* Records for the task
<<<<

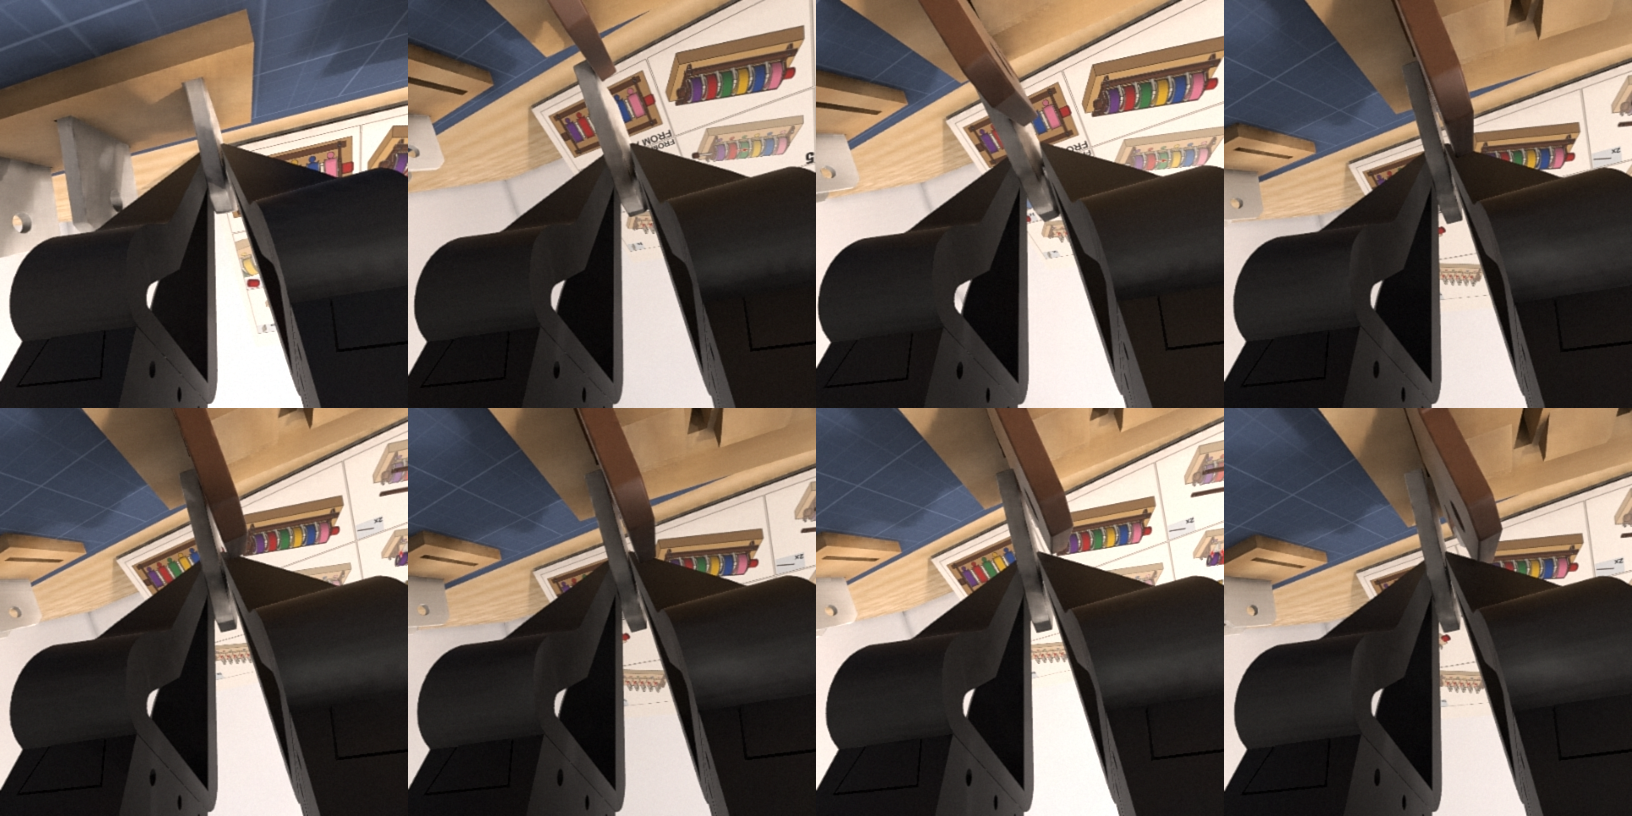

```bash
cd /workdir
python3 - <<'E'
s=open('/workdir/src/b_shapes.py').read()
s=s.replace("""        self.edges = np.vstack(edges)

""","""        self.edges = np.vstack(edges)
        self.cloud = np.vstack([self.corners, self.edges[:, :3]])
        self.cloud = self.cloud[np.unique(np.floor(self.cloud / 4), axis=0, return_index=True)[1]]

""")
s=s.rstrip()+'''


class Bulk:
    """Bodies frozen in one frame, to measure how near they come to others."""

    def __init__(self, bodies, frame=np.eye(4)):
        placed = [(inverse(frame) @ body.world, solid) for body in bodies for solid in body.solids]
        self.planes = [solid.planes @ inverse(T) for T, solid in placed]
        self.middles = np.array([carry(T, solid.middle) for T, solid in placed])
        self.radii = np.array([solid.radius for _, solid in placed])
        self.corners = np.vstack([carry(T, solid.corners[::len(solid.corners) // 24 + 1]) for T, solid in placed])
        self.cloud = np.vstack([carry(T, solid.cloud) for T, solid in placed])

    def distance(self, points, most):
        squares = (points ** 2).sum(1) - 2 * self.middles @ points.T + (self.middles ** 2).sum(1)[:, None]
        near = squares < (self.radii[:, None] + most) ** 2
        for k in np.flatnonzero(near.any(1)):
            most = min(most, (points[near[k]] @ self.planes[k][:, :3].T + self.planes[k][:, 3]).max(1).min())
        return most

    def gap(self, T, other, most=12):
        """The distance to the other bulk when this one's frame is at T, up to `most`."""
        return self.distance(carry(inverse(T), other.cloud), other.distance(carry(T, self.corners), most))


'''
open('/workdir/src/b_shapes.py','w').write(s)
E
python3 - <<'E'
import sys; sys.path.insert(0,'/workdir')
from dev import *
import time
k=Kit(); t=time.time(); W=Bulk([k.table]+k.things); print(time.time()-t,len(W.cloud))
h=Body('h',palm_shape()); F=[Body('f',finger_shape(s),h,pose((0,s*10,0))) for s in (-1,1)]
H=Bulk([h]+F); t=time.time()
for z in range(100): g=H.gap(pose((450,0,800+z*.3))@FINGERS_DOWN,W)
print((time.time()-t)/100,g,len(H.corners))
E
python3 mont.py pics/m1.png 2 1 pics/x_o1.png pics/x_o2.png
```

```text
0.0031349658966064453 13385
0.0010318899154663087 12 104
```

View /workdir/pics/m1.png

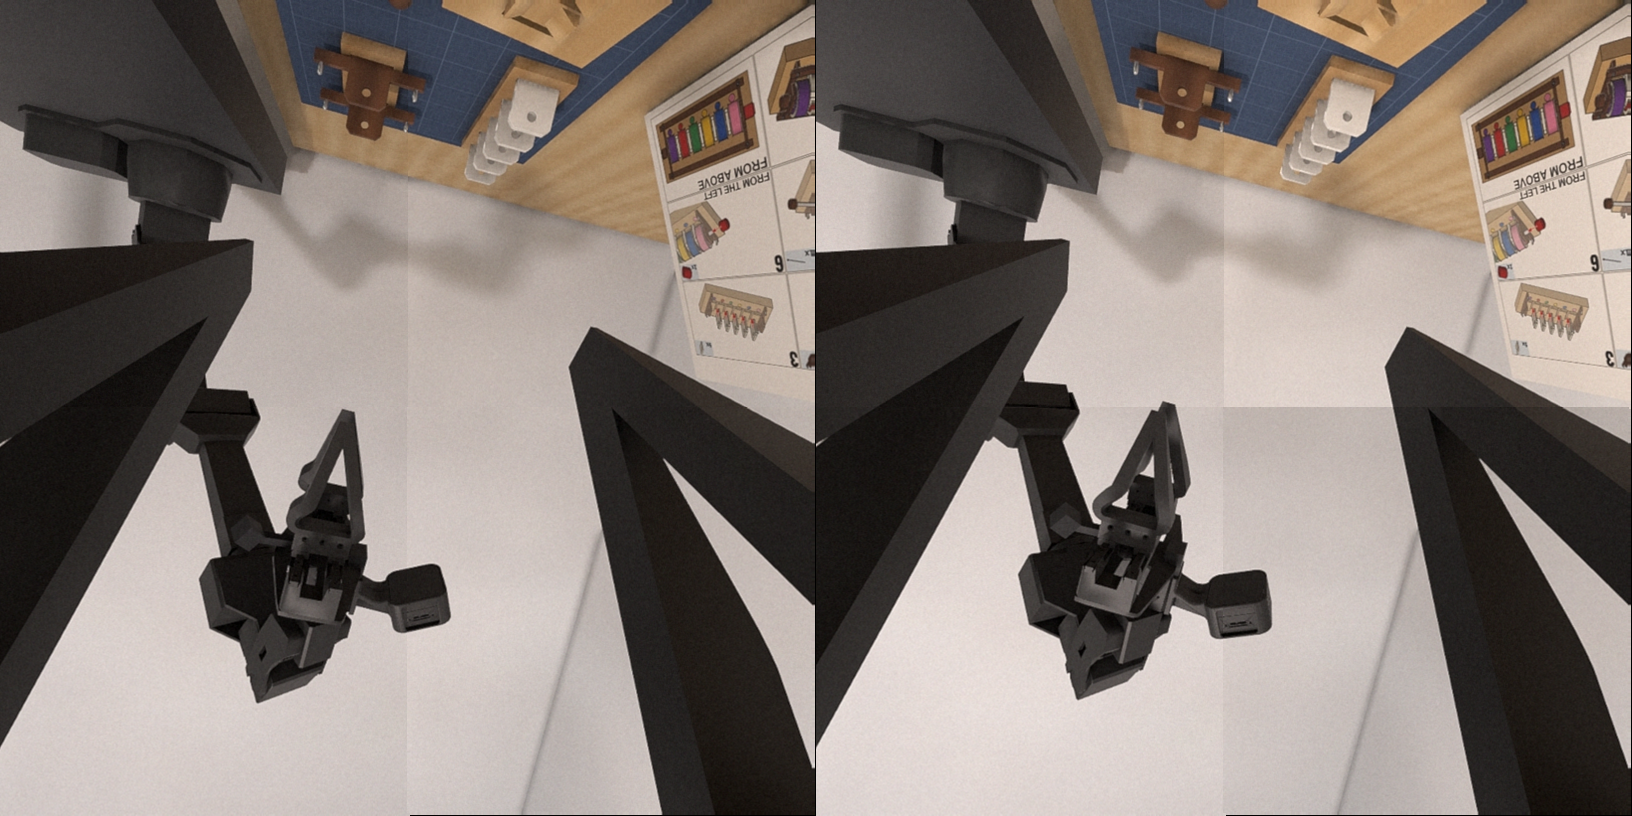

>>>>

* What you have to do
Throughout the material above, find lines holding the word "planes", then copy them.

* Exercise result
        self.planes = [solid.planes @ inverse(T) for T, solid in placed]
            most = min(most, (points[near[k]] @ self.planes[k][:, :3].T + self.planes[k][:, 3]).max(1).min())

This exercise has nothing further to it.